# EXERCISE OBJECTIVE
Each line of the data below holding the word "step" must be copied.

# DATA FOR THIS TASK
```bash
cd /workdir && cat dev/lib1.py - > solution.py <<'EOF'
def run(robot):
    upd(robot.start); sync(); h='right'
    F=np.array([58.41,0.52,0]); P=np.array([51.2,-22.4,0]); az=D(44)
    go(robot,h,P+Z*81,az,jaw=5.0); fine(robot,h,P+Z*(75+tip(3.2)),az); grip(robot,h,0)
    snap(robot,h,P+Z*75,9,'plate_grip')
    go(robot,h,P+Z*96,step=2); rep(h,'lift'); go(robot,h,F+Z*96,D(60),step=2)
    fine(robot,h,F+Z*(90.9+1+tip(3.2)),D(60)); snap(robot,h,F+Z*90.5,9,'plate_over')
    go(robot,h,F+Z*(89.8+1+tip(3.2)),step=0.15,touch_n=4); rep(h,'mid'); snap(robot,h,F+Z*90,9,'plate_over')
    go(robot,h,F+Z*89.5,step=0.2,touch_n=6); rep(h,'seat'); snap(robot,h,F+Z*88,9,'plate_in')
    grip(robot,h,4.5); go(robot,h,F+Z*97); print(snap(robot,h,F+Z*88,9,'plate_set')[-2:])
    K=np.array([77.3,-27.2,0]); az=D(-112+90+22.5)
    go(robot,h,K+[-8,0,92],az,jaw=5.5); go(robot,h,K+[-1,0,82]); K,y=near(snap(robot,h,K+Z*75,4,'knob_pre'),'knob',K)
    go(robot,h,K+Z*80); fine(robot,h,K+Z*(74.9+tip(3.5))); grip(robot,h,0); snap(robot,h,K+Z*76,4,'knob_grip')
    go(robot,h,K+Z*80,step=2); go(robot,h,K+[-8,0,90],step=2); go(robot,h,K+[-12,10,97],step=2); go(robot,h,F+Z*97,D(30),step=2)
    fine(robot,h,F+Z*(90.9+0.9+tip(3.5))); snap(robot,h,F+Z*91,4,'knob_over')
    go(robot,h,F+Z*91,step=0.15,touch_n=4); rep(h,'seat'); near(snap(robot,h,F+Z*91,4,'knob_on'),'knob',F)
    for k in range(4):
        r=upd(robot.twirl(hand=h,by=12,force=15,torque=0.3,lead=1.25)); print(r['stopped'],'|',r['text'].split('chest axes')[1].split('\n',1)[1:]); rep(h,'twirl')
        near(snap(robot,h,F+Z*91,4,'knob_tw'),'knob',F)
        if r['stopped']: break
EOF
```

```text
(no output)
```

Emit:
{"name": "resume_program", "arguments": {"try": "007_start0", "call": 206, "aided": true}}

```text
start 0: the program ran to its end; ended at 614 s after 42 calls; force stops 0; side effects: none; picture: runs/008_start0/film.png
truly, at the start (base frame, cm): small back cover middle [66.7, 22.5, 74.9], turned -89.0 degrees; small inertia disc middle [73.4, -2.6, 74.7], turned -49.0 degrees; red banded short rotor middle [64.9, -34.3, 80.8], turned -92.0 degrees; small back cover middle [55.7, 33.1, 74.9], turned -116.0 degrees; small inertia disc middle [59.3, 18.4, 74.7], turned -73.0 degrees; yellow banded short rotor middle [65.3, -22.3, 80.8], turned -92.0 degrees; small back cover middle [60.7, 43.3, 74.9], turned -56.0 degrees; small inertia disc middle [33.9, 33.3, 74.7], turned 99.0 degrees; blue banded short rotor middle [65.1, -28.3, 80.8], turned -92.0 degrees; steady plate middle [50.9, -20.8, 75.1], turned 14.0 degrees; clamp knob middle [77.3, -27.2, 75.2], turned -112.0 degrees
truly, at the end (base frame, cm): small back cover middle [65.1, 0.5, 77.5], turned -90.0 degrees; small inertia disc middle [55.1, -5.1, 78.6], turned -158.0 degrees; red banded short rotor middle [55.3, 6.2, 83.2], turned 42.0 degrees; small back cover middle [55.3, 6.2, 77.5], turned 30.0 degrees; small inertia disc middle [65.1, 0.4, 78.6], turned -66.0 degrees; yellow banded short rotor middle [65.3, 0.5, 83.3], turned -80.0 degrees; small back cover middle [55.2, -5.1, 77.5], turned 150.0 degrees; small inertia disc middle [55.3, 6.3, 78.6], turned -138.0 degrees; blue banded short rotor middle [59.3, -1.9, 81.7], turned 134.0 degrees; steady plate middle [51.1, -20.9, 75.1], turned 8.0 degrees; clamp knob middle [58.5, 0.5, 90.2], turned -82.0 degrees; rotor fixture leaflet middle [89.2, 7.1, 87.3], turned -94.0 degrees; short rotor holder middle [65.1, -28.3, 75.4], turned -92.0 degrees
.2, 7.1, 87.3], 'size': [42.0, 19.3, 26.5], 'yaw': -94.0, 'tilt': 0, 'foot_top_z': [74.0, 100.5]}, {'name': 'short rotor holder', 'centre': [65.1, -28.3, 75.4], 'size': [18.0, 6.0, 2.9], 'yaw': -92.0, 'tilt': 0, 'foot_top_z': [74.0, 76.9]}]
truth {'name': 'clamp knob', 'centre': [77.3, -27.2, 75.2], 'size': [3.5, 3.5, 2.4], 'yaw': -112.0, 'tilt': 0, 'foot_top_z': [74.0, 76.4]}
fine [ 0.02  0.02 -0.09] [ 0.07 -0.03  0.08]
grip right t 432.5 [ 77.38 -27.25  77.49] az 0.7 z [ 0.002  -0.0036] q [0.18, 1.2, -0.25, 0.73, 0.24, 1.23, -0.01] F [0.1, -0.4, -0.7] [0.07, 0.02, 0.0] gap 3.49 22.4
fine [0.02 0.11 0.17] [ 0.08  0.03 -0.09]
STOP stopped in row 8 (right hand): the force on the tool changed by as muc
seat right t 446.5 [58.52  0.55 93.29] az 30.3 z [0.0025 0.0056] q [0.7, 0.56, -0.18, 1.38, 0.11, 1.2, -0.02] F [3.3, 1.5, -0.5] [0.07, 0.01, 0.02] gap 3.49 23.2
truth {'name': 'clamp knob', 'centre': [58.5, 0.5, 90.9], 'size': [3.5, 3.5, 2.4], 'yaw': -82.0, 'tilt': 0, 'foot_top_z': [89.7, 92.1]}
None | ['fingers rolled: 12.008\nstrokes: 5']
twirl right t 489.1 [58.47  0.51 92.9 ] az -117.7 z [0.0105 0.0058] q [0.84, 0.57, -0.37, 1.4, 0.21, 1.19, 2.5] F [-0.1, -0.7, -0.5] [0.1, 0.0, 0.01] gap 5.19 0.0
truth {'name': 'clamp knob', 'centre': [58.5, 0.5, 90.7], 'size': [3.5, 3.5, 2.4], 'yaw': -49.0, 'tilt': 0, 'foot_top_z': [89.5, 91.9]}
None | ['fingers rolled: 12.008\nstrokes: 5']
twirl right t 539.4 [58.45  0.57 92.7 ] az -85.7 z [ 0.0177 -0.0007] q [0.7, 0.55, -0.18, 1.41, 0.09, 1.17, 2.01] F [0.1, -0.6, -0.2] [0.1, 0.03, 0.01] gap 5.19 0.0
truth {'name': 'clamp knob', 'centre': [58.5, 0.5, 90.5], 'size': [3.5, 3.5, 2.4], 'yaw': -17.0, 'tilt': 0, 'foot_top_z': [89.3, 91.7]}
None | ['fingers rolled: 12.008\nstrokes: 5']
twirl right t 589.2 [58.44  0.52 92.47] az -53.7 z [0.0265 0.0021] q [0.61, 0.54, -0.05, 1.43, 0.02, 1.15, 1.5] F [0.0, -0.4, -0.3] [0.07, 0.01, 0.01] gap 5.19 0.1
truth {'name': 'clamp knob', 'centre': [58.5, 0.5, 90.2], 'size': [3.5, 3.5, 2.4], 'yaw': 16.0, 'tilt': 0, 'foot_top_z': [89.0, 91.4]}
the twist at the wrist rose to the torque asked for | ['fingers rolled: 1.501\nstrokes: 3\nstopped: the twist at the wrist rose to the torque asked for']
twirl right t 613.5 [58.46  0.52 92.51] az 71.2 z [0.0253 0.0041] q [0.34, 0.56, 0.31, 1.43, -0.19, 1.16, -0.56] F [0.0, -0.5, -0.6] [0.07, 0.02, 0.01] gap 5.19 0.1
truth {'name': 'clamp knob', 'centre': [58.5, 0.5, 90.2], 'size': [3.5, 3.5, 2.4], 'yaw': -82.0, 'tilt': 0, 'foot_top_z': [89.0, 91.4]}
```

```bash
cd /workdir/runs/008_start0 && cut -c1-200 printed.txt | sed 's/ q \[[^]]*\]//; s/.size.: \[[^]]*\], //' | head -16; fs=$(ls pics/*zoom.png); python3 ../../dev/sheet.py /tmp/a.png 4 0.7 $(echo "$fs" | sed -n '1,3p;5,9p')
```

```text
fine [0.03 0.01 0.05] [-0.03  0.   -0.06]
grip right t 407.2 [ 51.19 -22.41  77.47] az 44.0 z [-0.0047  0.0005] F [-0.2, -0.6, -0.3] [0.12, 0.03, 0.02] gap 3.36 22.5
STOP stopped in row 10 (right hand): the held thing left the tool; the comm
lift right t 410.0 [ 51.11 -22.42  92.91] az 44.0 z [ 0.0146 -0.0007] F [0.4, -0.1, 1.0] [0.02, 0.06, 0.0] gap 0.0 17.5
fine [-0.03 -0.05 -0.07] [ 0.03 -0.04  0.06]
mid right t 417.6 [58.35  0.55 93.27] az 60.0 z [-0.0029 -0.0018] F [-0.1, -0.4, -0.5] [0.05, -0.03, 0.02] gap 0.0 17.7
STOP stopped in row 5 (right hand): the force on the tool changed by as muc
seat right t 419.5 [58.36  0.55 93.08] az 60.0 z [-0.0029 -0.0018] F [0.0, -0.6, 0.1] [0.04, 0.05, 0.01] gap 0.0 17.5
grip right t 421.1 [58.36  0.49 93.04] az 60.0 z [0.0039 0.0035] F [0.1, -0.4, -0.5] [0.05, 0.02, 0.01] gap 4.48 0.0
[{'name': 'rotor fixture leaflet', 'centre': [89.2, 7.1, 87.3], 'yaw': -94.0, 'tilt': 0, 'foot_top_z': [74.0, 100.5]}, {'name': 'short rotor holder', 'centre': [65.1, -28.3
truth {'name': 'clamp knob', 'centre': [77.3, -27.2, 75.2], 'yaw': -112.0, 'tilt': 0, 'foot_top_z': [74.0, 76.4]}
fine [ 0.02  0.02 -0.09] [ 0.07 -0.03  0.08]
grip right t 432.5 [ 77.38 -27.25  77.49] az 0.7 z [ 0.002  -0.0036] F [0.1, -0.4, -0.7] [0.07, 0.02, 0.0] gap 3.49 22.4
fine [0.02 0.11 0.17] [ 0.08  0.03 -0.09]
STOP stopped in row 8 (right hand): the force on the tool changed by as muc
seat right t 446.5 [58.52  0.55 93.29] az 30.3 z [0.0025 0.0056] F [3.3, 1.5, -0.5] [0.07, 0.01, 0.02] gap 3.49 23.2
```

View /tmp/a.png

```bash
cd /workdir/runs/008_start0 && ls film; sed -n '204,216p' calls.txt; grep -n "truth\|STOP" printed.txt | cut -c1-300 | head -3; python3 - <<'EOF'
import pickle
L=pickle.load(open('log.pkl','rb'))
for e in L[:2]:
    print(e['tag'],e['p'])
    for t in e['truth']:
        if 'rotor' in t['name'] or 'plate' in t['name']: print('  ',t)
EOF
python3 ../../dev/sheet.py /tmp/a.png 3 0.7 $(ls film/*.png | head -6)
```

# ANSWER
    go(robot,h,P+Z*96,step=2); rep(h,'lift'); go(robot,h,F+Z*96,D(60),step=2)
    go(robot,h,F+Z*(89.8+1+tip(3.2)),step=0.15,touch_n=4); rep(h,'mid'); snap(robot,h,F+Z*90,9,'plate_over')
    go(robot,h,F+Z*89.5,step=0.2,touch_n=6); rep(h,'seat'); snap(robot,h,F+Z*88,9,'plate_in')
    go(robot,h,K+Z*80,step=2); go(robot,h,K+[-8,0,90],step=2); go(robot,h,K+[-12,10,97],step=2); go(robot,h,F+Z*97,D(30),step=2)
    go(robot,h,F+Z*91,step=0.15,touch_n=4); rep(h,'seat'); near(snap(robot,h,F+Z*91,4,'knob_on'),'knob',F)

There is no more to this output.